LAMOST J2354 binary hosts an unseen massive white dwarf, study suggests

Astronomers from the Ohio State University (OSU) and University of Hawai'i have performed spectroscopic observations of a recently-discovered binary system known as LAMOST J2354, which contains a dark companion star. Results of the observational campaign, presented July 26 on the pre-print server arXiv, suggest that the unseen object is a massive white dwarf.

Discovered in 2023, LAMOST J2354 consists of a K dwarf orbited by an unseen companion every 0.48 days. The primary star is estimated to have a mass of about 0.7 solar masses, while the companion object is assumed to be a neutron star about 40–60% more massive than the sun. The system is located some 416 light years away.

In order to shed more light on the properties of LAMOST J2354 and to unveil the nature of the companion object, a team of astronomers led by OSU's Michael Tucker decided to conduct follow-up high- and low-resolution spectroscopic observations of this system. For this purpose, they employed the University of Hawaii 2.2-meter telescope and the Large Binocular Telescope (LBT).

"We presented follow-up spectroscopy of the enigmatic binary LAMOST J2354 to better understand the K dwarf and its unseen, massive companion," the researchers wrote in the paper.

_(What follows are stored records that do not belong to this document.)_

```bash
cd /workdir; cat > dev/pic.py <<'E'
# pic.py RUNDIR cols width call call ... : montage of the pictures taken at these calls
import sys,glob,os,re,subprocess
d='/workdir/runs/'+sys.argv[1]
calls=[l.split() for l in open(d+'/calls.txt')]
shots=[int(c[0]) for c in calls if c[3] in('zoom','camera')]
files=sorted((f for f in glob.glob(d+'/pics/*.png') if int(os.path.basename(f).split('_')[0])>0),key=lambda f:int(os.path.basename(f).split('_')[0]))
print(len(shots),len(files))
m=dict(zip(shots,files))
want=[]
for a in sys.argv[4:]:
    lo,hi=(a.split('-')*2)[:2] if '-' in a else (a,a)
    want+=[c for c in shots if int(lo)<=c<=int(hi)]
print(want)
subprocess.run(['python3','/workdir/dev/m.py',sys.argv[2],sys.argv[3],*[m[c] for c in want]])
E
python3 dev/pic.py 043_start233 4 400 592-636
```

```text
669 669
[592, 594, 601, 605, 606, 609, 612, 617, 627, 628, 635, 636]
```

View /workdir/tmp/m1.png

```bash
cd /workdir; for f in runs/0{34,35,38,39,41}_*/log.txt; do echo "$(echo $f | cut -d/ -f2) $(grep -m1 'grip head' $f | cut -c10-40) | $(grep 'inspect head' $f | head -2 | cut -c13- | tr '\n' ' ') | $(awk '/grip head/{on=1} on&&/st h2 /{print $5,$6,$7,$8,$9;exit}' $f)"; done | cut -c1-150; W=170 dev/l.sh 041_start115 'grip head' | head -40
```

The observations found that the K dwarf is about 35% smaller and less massive than the sun. The obtained spectra revealed that the star has a metallicity at a level of -0.48 dex, with no peculiar chemical abundances.

Based on the collected data, the astronomers estimate that the mass of the companion object is most likely 1.3 solar masses and its minimum mass was derived to be 1.23 solar masses. The orbital separation between the two objects was measured to be 3.3 solar radii.

According to the authors of the paper, the obtained parameters of LAMOST J2354, together with the chemical abundance of the K dwarf, indicate that the unseen companion is a massive white dwarf. They disfavor the scenario in which this object may be a neutron star born from a core-collapse supernova.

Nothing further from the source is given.